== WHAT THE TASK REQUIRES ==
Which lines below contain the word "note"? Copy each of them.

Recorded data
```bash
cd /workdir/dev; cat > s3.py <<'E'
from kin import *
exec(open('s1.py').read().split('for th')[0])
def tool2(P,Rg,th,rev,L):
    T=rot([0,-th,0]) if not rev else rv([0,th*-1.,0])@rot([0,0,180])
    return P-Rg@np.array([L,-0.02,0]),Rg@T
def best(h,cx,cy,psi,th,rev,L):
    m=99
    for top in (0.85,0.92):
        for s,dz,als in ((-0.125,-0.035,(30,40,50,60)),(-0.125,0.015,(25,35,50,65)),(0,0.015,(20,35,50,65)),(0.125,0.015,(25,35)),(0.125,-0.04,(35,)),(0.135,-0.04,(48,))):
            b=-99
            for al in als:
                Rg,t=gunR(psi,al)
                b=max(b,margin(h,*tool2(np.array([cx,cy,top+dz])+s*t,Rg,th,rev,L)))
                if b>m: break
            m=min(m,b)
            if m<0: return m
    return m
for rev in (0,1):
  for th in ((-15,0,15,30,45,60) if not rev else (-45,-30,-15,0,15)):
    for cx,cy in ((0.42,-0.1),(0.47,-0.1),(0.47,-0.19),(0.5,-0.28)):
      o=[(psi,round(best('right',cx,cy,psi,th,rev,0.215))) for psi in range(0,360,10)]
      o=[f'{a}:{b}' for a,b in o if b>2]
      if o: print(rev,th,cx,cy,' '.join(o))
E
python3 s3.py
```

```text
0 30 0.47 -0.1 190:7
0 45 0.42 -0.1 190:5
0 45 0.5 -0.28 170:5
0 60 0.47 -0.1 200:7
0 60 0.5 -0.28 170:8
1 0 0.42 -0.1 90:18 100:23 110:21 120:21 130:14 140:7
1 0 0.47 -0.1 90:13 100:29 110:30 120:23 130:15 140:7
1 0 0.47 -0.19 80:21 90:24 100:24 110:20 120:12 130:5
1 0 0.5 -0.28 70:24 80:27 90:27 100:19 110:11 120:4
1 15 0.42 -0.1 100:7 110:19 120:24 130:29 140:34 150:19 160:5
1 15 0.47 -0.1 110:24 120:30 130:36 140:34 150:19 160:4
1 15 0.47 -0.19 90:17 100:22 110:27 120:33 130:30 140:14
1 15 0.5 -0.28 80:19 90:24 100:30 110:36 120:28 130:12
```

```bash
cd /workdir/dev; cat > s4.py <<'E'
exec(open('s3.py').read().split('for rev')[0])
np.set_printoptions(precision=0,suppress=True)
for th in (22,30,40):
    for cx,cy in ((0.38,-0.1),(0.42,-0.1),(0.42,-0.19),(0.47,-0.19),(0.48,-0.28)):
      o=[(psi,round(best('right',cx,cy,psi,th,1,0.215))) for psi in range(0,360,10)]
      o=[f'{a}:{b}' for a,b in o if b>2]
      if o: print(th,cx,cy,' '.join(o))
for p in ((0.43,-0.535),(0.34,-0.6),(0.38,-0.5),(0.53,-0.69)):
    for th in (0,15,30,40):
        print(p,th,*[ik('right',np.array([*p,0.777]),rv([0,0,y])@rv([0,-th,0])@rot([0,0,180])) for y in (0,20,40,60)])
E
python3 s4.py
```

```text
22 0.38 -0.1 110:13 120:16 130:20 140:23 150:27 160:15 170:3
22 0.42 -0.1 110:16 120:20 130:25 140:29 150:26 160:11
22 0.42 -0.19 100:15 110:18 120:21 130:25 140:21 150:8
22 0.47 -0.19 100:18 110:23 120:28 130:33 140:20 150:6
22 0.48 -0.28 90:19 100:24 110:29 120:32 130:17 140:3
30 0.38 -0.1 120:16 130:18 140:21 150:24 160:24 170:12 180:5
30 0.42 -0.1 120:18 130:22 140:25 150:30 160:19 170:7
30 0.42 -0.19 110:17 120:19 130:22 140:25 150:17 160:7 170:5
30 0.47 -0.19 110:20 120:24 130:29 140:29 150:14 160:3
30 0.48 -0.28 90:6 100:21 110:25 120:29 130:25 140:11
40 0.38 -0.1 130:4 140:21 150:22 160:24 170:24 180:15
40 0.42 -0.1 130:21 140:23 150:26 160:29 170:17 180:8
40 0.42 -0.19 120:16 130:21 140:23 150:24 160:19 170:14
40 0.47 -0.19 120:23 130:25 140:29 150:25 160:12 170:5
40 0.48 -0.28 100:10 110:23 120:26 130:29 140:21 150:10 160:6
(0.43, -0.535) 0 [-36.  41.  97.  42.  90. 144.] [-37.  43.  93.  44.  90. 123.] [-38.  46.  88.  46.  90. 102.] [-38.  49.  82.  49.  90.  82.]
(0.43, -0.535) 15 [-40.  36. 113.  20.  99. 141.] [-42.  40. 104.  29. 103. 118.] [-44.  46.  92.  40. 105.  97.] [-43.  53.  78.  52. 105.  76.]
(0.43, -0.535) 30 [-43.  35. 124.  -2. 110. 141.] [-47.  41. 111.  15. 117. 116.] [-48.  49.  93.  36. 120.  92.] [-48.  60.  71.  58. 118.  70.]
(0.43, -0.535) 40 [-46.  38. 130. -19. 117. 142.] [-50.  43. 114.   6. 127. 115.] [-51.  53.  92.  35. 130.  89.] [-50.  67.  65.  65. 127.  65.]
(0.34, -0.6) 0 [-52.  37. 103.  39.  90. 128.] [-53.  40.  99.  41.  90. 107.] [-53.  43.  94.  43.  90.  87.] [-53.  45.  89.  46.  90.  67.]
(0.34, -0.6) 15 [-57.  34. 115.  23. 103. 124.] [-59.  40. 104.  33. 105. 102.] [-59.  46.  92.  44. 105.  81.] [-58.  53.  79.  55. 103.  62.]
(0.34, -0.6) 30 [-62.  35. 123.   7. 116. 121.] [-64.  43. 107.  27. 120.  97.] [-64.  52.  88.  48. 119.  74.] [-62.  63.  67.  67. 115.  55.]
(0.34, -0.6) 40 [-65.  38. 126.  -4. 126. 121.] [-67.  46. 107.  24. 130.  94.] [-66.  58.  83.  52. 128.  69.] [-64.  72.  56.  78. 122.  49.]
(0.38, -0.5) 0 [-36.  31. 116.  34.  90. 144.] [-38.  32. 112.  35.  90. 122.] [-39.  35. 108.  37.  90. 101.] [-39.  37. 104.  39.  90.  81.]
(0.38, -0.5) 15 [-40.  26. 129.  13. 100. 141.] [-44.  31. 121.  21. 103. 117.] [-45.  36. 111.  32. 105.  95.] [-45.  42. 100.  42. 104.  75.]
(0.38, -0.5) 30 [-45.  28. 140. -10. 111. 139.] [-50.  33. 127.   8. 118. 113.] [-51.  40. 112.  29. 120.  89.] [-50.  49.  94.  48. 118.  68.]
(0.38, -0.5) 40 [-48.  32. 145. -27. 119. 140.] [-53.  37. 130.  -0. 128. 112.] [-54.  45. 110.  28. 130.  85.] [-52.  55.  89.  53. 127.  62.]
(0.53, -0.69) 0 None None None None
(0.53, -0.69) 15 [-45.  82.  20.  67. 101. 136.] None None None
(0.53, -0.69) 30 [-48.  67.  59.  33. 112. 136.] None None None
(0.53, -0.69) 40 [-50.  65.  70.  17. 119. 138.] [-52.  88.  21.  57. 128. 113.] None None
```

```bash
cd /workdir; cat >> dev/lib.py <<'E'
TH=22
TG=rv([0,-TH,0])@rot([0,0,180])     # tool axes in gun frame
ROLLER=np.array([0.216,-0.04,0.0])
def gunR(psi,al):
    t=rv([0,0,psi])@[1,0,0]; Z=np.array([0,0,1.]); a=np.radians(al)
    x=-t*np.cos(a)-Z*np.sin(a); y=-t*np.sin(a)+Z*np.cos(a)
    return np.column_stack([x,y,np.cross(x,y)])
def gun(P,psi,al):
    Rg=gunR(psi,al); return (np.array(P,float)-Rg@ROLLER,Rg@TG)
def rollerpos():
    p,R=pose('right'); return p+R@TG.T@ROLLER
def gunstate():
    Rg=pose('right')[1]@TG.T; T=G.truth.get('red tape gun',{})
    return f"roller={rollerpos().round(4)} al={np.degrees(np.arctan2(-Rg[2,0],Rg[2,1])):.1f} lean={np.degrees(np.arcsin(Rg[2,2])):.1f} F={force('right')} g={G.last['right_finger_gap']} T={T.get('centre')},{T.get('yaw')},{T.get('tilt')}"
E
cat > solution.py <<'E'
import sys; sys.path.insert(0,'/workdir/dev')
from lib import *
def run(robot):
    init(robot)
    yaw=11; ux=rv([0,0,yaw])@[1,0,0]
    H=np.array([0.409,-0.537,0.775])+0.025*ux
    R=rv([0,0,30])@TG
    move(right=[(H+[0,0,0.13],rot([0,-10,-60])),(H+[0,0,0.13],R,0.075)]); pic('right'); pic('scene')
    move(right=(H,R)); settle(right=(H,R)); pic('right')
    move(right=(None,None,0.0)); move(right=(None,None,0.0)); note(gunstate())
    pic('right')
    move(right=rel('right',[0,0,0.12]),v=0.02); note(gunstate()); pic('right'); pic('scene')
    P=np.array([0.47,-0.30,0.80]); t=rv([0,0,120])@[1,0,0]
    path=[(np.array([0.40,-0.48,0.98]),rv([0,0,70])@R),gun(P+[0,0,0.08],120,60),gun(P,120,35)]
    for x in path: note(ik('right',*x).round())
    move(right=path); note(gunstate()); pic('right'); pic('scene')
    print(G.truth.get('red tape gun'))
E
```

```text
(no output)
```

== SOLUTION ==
    move(right=(None,None,0.0)); move(right=(None,None,0.0)); note(gunstate())
    move(right=rel('right',[0,0,0.12]),v=0.02); note(gunstate()); pic('right'); pic('scene')
    for x in path: note(ik('right',*x).round())
    move(right=path); note(gunstate()); pic('right'); pic('scene')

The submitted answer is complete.